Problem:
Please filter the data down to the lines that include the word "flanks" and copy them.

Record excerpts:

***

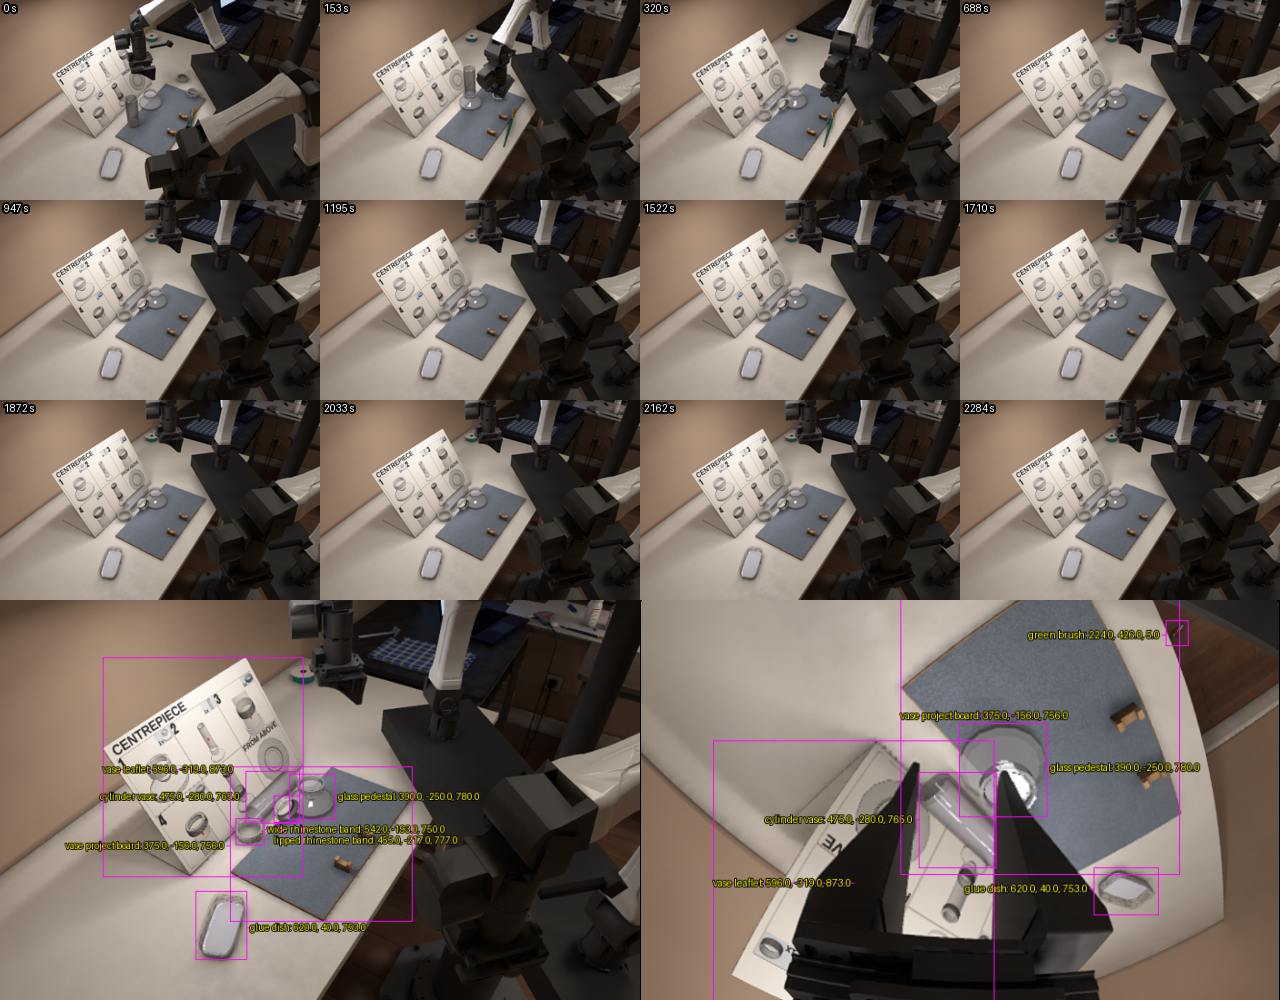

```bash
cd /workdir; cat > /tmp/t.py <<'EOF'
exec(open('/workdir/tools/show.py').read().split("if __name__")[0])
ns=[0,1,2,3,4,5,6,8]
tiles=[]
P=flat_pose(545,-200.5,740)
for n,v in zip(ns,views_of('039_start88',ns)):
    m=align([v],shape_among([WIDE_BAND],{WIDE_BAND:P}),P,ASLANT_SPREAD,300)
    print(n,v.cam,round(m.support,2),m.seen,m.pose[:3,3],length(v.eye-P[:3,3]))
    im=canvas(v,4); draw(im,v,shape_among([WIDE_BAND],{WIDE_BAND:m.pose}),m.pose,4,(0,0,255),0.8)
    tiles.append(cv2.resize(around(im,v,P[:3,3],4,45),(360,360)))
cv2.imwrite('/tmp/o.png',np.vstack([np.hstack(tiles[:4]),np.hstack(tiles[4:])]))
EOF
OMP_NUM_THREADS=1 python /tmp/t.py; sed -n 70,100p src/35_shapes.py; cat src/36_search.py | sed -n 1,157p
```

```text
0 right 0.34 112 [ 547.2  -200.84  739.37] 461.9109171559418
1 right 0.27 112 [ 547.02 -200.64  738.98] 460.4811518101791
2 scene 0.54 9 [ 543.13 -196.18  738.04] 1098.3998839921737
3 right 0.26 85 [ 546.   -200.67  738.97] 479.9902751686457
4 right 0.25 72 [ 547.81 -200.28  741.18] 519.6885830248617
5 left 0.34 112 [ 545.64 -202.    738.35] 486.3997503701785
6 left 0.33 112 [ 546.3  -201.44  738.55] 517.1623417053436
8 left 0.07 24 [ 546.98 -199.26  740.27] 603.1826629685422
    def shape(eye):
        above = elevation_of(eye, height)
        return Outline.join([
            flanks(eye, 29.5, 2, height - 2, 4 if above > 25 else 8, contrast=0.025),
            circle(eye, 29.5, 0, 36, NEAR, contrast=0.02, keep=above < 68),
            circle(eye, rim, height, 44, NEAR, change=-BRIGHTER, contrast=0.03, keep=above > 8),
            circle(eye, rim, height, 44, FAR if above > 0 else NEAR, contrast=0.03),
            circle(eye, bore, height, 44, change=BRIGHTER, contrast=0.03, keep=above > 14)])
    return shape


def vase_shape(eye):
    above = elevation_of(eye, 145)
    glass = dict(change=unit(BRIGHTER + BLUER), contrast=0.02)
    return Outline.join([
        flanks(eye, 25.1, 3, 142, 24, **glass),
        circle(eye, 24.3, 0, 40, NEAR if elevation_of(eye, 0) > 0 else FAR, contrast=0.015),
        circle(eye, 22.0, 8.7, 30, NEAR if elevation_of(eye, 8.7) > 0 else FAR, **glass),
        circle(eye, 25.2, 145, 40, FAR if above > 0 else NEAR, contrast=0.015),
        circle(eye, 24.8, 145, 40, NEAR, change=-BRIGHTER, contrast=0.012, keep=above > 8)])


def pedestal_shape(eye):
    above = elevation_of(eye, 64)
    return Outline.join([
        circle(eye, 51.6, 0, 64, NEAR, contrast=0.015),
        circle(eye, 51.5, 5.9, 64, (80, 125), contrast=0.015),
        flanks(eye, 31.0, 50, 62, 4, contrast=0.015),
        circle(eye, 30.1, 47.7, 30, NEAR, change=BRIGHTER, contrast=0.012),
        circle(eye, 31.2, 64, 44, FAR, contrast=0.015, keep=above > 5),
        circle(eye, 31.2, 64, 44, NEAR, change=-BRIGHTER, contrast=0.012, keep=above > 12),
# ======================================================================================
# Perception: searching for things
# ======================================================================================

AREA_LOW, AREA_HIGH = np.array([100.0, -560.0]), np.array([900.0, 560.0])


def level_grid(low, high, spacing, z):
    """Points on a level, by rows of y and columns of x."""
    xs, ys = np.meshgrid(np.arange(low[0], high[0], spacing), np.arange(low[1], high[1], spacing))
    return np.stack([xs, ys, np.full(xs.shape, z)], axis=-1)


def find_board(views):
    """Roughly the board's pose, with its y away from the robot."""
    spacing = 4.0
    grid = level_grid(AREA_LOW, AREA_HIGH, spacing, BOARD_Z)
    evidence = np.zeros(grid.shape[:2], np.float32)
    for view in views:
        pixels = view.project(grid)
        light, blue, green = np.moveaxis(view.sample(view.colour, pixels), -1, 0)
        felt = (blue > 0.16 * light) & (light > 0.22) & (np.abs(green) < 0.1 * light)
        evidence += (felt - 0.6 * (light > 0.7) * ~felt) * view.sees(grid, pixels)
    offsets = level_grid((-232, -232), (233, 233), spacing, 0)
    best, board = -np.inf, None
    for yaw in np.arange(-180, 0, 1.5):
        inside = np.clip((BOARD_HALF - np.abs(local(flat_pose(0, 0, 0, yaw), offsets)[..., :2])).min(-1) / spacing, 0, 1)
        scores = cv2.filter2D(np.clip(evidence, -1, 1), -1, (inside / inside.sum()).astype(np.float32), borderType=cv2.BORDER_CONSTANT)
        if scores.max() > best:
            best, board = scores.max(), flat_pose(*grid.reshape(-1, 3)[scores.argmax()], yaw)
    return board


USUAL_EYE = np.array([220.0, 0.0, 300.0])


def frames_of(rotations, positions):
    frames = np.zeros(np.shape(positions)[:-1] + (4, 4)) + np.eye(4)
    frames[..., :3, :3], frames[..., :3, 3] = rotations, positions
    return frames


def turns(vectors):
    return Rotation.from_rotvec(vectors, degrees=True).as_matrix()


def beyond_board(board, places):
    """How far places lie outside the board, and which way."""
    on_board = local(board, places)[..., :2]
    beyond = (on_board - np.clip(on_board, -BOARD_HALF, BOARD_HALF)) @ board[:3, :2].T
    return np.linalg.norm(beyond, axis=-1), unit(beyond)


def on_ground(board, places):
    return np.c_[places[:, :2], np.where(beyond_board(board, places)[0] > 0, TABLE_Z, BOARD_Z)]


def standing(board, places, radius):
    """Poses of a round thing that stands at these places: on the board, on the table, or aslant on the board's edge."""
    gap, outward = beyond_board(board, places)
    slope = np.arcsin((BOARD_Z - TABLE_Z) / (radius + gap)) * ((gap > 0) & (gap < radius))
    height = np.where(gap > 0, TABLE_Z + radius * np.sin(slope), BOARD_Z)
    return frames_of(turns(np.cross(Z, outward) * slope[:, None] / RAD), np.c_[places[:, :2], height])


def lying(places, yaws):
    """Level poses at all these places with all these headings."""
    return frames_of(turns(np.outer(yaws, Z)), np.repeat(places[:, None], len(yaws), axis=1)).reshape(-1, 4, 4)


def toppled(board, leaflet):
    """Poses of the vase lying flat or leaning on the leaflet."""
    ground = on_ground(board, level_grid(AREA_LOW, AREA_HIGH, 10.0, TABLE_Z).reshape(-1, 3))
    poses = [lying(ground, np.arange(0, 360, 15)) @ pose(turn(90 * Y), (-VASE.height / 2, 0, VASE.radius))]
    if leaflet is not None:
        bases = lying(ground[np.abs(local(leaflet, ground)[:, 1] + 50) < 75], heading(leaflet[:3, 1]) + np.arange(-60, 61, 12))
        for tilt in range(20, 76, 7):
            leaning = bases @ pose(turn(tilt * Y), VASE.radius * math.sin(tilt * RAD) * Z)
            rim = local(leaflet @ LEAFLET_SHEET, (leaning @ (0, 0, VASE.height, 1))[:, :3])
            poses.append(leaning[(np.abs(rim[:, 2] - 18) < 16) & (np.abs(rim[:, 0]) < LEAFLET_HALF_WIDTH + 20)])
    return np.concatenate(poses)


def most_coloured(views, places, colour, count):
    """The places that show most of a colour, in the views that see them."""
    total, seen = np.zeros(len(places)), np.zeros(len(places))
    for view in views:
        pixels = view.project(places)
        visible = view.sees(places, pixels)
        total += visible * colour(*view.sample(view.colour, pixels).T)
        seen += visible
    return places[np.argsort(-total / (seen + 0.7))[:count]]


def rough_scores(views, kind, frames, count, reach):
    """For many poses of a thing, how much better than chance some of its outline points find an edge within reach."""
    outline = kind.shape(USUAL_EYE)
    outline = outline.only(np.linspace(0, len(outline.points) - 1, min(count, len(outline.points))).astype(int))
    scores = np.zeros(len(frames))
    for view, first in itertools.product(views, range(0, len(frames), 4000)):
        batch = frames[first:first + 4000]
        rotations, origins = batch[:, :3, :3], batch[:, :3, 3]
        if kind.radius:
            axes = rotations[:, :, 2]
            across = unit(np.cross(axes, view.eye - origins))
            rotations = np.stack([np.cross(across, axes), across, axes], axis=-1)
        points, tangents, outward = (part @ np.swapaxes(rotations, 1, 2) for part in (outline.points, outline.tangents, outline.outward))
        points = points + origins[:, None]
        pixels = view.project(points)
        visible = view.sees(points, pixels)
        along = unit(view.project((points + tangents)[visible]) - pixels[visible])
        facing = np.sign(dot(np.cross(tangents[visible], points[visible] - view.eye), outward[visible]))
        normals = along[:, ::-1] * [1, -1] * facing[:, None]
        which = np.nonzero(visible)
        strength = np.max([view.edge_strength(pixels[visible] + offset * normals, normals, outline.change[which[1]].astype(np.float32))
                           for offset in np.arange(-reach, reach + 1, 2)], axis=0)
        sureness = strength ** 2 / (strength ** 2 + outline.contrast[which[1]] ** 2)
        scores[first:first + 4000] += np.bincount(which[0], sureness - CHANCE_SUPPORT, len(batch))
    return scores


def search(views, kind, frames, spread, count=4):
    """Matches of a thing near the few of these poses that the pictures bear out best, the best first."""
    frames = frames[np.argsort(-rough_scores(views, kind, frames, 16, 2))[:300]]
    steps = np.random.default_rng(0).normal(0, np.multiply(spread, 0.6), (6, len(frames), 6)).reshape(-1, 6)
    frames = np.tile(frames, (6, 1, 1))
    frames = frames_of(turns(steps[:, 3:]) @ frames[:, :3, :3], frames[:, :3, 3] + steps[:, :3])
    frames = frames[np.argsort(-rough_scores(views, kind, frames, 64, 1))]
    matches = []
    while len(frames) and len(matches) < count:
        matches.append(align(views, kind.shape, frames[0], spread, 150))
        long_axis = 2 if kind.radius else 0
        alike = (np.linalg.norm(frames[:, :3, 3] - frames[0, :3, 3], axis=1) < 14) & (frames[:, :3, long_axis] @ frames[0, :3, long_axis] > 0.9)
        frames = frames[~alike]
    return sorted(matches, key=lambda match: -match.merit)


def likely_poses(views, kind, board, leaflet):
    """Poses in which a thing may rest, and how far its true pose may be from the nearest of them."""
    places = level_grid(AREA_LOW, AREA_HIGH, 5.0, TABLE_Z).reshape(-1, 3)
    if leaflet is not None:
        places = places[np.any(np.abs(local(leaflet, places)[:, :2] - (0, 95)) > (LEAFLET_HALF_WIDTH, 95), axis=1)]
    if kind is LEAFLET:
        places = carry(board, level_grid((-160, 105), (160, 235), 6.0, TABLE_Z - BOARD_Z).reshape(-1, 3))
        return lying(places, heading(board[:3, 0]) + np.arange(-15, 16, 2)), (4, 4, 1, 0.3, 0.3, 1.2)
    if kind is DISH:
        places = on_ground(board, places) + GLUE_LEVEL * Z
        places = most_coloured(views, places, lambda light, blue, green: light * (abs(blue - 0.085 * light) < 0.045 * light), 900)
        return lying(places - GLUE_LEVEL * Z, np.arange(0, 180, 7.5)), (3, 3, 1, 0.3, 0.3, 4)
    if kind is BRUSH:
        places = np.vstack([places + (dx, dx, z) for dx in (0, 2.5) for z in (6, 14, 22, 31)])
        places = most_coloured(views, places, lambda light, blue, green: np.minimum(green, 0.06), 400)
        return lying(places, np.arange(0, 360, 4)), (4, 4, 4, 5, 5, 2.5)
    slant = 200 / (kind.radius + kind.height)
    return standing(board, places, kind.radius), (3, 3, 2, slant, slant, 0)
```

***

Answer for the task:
            flanks(eye, 29.5, 2, height - 2, 4 if above > 25 else 8, contrast=0.025),
        flanks(eye, 25.1, 3, 142, 24, **glass),
        flanks(eye, 31.0, 50, 62, 4, contrast=0.015),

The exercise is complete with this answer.